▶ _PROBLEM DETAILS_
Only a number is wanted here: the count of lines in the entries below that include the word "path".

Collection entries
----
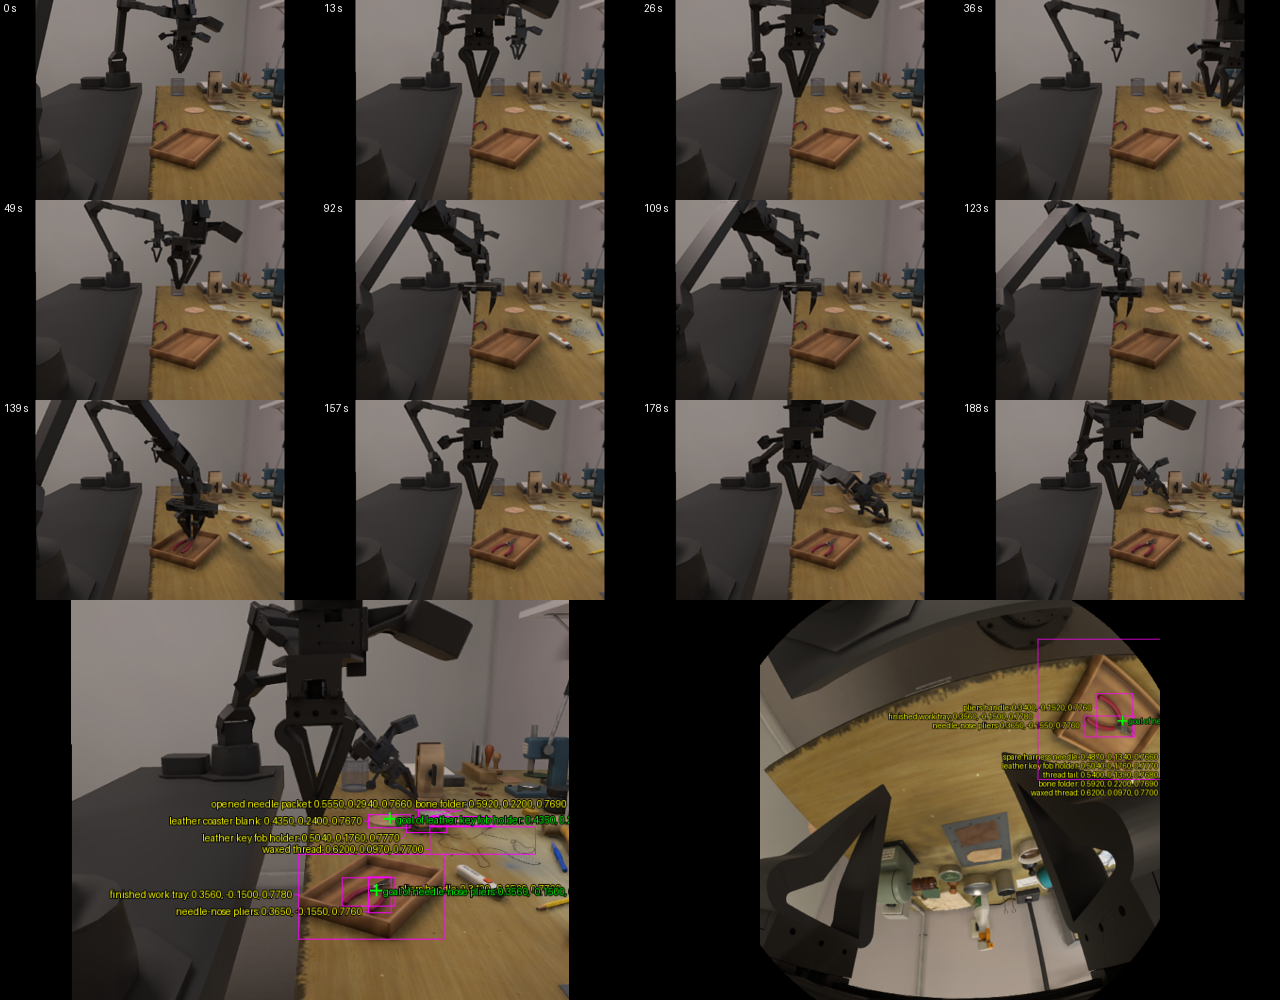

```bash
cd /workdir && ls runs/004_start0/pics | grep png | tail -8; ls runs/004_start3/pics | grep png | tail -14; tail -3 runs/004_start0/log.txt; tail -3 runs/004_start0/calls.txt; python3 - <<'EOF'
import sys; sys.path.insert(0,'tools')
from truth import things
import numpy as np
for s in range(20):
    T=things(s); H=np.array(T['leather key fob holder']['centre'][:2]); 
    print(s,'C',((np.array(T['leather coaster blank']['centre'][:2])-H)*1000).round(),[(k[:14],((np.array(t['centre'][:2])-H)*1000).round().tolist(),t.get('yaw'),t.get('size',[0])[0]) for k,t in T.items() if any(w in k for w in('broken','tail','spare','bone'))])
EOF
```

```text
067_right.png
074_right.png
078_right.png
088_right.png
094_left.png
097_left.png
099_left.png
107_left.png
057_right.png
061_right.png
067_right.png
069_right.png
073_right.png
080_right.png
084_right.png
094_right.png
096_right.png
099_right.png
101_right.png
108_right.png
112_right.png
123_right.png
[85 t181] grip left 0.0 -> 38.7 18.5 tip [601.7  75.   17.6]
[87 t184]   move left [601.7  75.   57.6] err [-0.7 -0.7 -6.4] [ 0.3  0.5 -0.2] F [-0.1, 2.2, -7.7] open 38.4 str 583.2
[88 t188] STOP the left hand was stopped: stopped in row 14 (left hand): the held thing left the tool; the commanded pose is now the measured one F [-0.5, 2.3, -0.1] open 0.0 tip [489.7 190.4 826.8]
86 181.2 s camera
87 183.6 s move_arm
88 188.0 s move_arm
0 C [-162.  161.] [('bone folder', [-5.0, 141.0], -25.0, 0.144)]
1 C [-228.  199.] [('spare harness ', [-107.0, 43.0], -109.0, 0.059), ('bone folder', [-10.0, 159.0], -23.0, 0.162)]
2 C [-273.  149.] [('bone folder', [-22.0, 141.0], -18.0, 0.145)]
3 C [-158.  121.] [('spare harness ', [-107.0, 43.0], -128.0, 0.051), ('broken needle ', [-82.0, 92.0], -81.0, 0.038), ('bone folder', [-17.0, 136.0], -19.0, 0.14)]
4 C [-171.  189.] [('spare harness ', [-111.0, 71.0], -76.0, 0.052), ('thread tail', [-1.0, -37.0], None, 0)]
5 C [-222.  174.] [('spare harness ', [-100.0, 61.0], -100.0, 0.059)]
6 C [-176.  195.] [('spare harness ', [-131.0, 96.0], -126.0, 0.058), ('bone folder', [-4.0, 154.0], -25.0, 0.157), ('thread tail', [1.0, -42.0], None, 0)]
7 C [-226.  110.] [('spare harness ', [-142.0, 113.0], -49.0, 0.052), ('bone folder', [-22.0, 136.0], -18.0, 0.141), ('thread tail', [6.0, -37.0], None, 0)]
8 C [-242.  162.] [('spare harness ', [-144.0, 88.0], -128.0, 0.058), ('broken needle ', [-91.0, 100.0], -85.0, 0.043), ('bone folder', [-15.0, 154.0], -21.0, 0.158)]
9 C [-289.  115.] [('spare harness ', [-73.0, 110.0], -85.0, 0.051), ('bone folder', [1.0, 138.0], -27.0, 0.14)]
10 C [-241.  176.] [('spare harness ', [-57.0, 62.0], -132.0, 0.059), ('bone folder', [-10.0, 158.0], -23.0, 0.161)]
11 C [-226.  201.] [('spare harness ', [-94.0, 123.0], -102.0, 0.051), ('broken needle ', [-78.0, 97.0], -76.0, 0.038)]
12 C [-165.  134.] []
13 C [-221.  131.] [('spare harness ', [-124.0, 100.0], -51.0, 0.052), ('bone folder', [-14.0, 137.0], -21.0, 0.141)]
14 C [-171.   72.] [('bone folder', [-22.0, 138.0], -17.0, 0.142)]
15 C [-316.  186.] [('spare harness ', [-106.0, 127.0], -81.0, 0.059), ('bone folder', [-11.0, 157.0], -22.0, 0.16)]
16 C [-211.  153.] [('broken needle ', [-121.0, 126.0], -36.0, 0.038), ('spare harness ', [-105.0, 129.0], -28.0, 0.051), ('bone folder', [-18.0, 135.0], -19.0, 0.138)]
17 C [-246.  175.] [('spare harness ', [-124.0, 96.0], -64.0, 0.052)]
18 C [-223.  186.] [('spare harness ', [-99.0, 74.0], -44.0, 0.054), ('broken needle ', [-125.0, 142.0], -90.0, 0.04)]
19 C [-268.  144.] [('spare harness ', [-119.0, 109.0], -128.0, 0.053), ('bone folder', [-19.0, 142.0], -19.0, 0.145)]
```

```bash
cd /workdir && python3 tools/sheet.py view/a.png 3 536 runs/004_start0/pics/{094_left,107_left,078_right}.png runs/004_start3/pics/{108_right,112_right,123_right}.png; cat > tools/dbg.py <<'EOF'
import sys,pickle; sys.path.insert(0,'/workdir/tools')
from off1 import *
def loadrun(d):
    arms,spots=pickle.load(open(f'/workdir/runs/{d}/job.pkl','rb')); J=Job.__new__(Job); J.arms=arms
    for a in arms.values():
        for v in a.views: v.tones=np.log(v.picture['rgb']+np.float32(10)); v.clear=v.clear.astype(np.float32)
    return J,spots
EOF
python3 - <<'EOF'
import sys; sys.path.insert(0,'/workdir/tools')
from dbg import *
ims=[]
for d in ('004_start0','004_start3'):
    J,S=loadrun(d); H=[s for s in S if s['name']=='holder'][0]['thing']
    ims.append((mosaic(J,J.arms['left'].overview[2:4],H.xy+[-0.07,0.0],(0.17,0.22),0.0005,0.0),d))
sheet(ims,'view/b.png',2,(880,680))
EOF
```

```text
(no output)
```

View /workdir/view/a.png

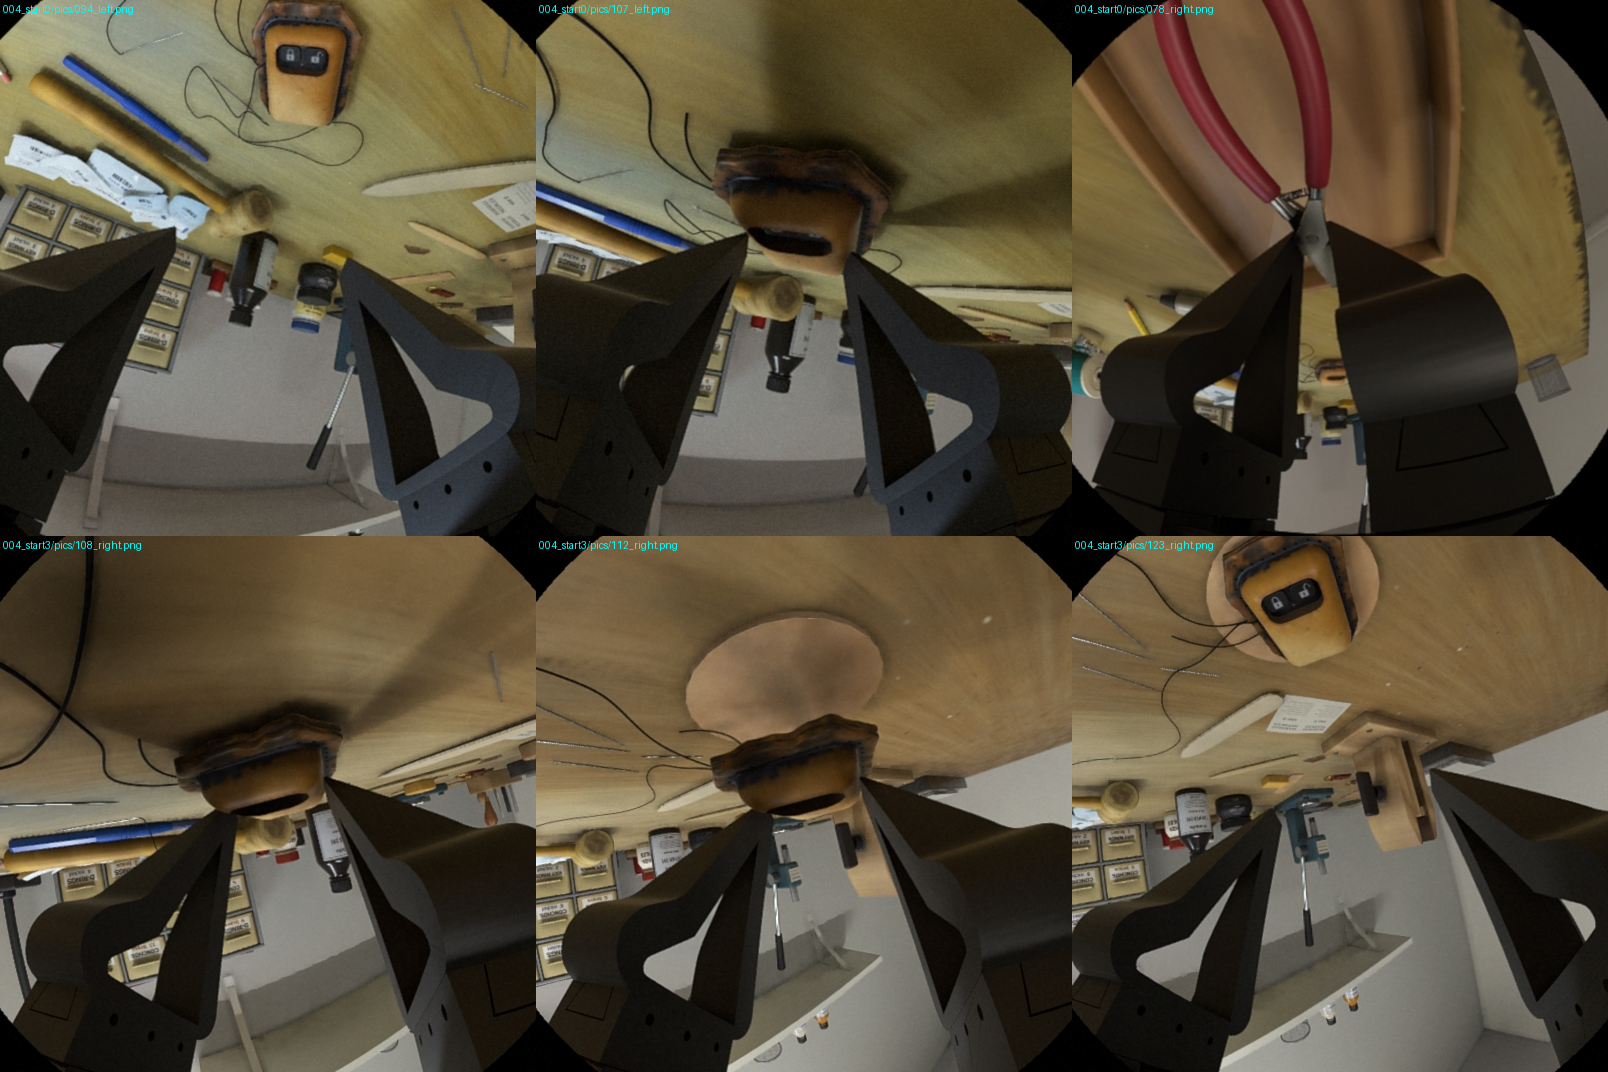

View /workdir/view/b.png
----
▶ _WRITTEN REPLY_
3